Richard Leslie, CEO, The Sourcing Hub, discusses why the COVID-19 pandemic and Brexit could create a boom in outsourcing technology development
It goes without saying that Brexit will have a noticeable impact on the flow of skilled international workers available to businesses in the UK. Britain’s tech industry, in particular, will have real concerns about their ongoing capacity to meet their operational requirements and continue scaling.
Skilled workers from the EU have, for many years, helped to plug the talent shortage in the domestic labour market. In fact, the digital tech sector boasts an outsized proportion of overseas workers compared to the aggregate levels seen across the rest of the UK’s economy. Nationally, this figure stands at around 13%, reaching almost one-third (31%) in London.
The situation has become even more complicated under the shroud of the COVID-19 pandemic. Since the beginning of the pandemic and its associated lockdowns, businesses everywhere have been forced to adapt to remote working structures. And while the path ahead is still somewhat uncertain, this presents an obvious opportunity that firms would be wise to explore.
Most businesses have established seamless digital practices to maintain operations through the pandemic. Early bumps in the road, on a resourcing and infrastructural level, have been largely resolved with common best practices. Videoconferencing and software solutions that allow employees to replicate the collaboration of the physical workplace mean it is no longer necessary to maintain in-house teams in every department. IT development is one key area where moving all, or part, of operations overseas may prove a significant and much-needed efficiency.
The removal of barriers to international labour markets will allow firms to access the skilled labour their operations require, without being forced to compromise on quality. Such flexibility will be welcomed by entrepreneurs and business leaders as it will, in turn, allow them to be more agile in plugging internal skills gaps in response to changing market conditions.
UK businesses with tech and IT development needs would be wise to consider these benefits. Indeed, at The Sourcing Hub we have noticed a sharp increase in enquiries from British firms looking to outsource part, or all, of their tech operations. Unexpectedly, the twin forces of COVID and Brexit have conspired to form ideal conditions to streamline operations and access more abundant labour markets.
What you need to consider when outsourcing
There are a number of common pitfalls businesses fall into when outsourcing to external service providers. While transitioning in-house teams to a remote environment will have been second nature to many tech organisations, integrating overseas teams seamlessly is a different challenge altogether. The potential upsides will seem attractive, but it is crucial that businesses follow these best practices to ensure the perfect fit.
Avoid the cheapest option
There is no denying that the most appealing aspect of outsourcing tech development overseas will be the impact on costs. The smaller overheads and reduced fixed costs associated with teams from emergent tech hub economies, for example in Eastern Europe or Asia, can produce high quality output for a comparatively small price.

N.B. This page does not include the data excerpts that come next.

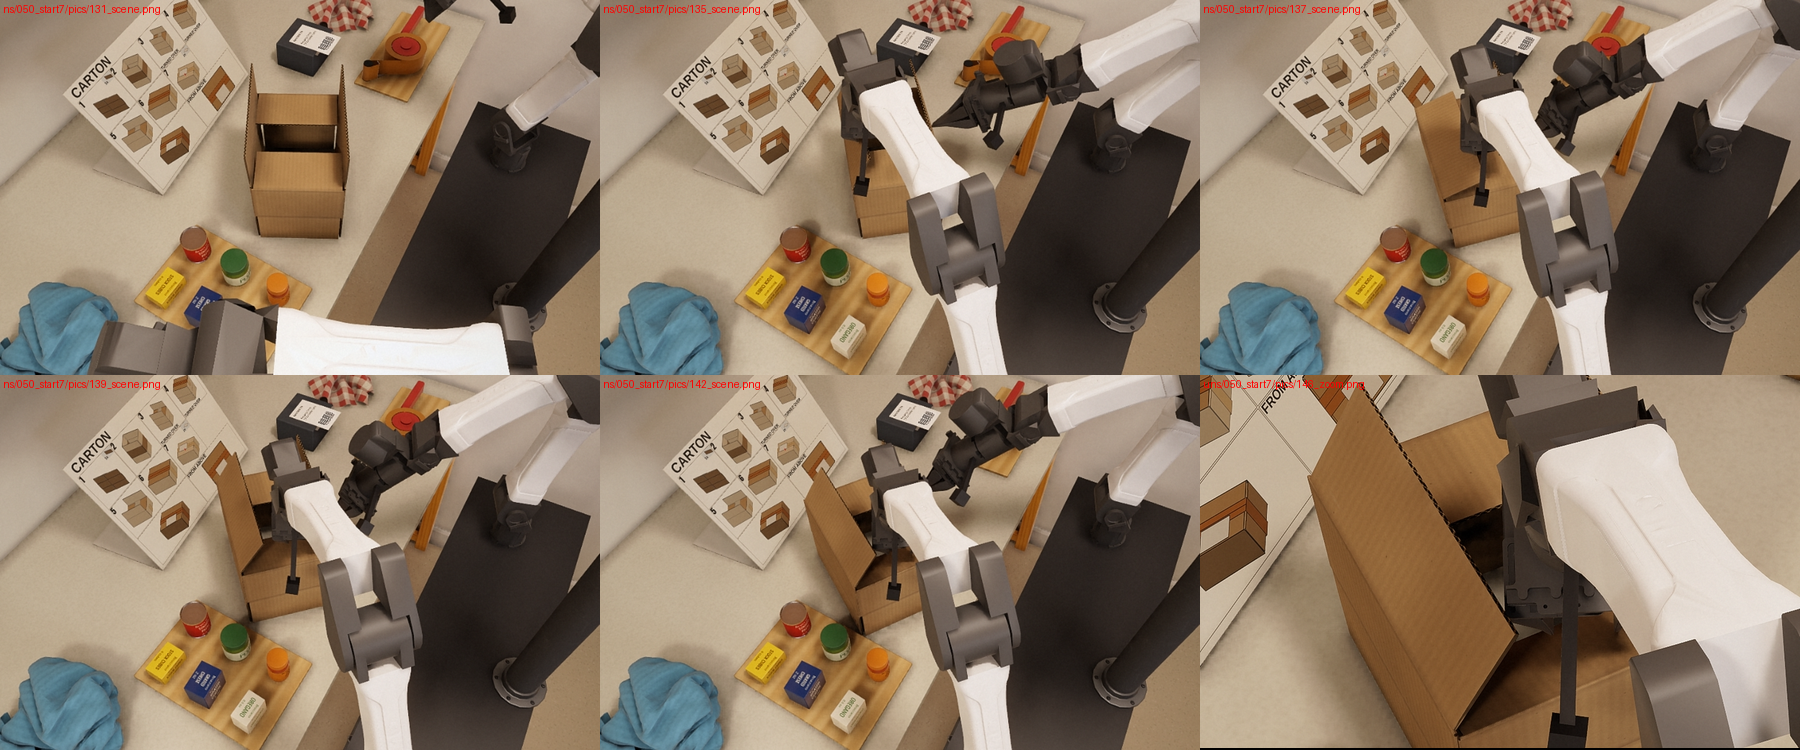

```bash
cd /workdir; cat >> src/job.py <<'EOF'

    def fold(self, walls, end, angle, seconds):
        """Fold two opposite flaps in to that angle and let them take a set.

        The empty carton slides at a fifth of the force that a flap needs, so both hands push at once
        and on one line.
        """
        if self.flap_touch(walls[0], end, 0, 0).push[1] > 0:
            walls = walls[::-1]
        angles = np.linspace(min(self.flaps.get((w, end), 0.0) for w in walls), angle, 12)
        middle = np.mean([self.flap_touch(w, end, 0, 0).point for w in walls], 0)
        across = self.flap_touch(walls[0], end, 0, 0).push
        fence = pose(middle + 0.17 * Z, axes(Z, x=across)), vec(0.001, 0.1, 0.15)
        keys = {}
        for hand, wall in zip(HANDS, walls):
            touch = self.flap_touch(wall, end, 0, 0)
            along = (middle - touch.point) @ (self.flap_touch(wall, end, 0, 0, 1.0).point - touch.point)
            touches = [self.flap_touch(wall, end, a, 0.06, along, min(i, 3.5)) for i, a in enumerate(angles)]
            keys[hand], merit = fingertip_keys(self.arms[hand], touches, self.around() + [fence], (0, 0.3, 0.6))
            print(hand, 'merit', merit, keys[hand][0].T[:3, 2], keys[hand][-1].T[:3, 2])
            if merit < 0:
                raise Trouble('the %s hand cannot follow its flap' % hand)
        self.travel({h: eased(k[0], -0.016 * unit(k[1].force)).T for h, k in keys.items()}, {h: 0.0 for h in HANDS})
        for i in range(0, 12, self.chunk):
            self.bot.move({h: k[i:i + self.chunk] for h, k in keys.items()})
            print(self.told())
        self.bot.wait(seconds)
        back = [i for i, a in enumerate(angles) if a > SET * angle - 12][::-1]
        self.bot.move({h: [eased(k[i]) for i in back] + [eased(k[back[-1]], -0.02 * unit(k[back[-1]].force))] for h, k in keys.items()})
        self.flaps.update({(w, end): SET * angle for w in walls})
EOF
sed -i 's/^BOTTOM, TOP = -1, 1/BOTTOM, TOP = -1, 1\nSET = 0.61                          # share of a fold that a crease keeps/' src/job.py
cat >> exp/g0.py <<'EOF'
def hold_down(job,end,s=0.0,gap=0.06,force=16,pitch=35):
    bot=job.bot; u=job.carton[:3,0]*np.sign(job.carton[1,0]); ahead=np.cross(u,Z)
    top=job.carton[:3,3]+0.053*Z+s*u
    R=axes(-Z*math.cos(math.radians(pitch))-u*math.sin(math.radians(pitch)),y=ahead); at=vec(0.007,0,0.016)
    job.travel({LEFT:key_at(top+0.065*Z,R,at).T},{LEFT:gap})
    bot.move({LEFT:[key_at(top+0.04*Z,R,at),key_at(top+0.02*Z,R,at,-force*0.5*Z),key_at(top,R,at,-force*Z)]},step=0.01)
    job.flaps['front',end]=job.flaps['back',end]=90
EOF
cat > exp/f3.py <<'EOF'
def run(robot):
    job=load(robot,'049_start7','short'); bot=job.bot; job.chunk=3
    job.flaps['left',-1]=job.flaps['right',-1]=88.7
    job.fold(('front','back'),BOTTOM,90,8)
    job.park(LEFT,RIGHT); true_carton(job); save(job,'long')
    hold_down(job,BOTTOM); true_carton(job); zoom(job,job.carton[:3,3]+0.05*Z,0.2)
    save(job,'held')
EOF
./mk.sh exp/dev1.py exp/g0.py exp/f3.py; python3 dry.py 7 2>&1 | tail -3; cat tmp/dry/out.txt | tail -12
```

The benefits are clear – so it may even be tempting to go too far to make the largest saving possible. I believe this is unwise. Finding the right balance between costing and quality is crucial, so ensuring a positive relationship will require not only careful due diligence, but in some cases looser purse strings.
Experience is crucial
Experience matters. You should evaluate potential external service providers joining your team just as you would a prospective in-house employee – so don’t be afraid to check they can demonstrate their capacity to produce the outcomes you want.
I would encourage businesses to select vendors based on two factors: firstly, their case studies evidencing an ability to create the tech you need, as well as examples of positive relationships with other firms in your industry. Demonstrable tech and sector experience will help you to review the developer’s work within the specific context of your business needs – make sure they tick both those boxes.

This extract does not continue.